Turkey has always been the US’s trump card.
They want it in the EU to help out the UK in preventing a tighter union that may challenge their western hegemony.

Problem is most Turks are so poor that they want a better life for themselves by joining a European Union that doesn’t really want them but that cannot admit it openly, for various reasons.

A Kurdish minority is what keeps the Turks humble.

Hello F(r)iends,

What should we do with turkey?
Serve it with stuffing and cranberry sauce…

-Thirst4Imp-isms

lol I was actually waiting for long it would take for someone to say that.

Now that it’s come it’s better than I’ve imagined!

=D>

Hey Future,

Listen to Aspacia and Satyr, even though they don’t live anywhere near Turkey, and in one case despise Islam, they’ll give you a completely factual, unbiased, fair and balanced appraisal of modern Turkey. Or maybe not.

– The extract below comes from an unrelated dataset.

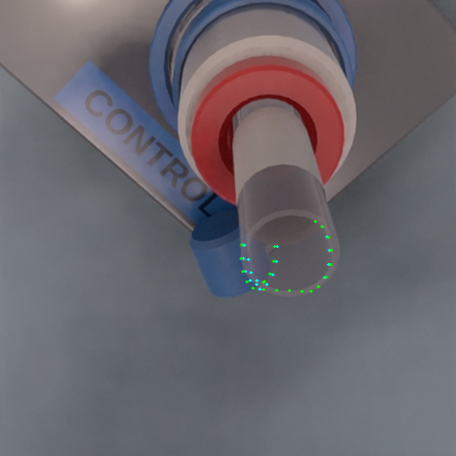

Don’t listen to me at all, I’ve only lived and worked here happily, and travelled extensively in Turkey for the last 10 years. What the fuck would I know about anything…?

are they revolting purely based on religion? if they are, are they being led by religious leaders who would profit by the creation of a new country?

Nope - they are a fanatically anti-fundamentalist rule country, as laid down in the statutes of Ataürk - the founder of the republic. They’re no religious leaders here. Turkey doesn’t like Iran or Iraq. Overtly religious wannabe leaders tend to get slung in jail. The military, a huge faction still, is sworn to uphold Kemalism, and ready to step in and usurp the government, should they try to impose an Islamic fundamentalist leadership.

There is a Kurdish movement, but it is tarred with association to the PKK. Yes Kurds are socially somewhat denigrated, but this is slackening, at least from what I’ve noticed on a day-to-day life on the street basis.

and if the poor in turkey are too busy to become terrorists, is their plight sad enough to inspire terrorists elsewhere?

The poor in Turkey, Türk or Kurd, are farmers, Turkey is 8 times bigger than England, but with the same population, with a derh of arrable land. They farm, support their large famillies (record 65 children to one guy in the east), and sell the rest. You say shanty towns, but to the poor, this is how they have always lived. There is no resentment… Because there is no change in lifestyle, they have never been ‘up’, to compare with the ‘down’.

There is no unemployment welfare, but there is free healthcare, under the national SKK scheme, its not great but it’s there.

Please don’t compare Turkey to the rest of the Middle-Eastern countries, it is secular, and democratic. It’s not quite on a par with Europe, but give it 20 years, and it will be an altogether different creature. Let’s just hope it doesn’t get severely turned off the USA and EU by the current mess.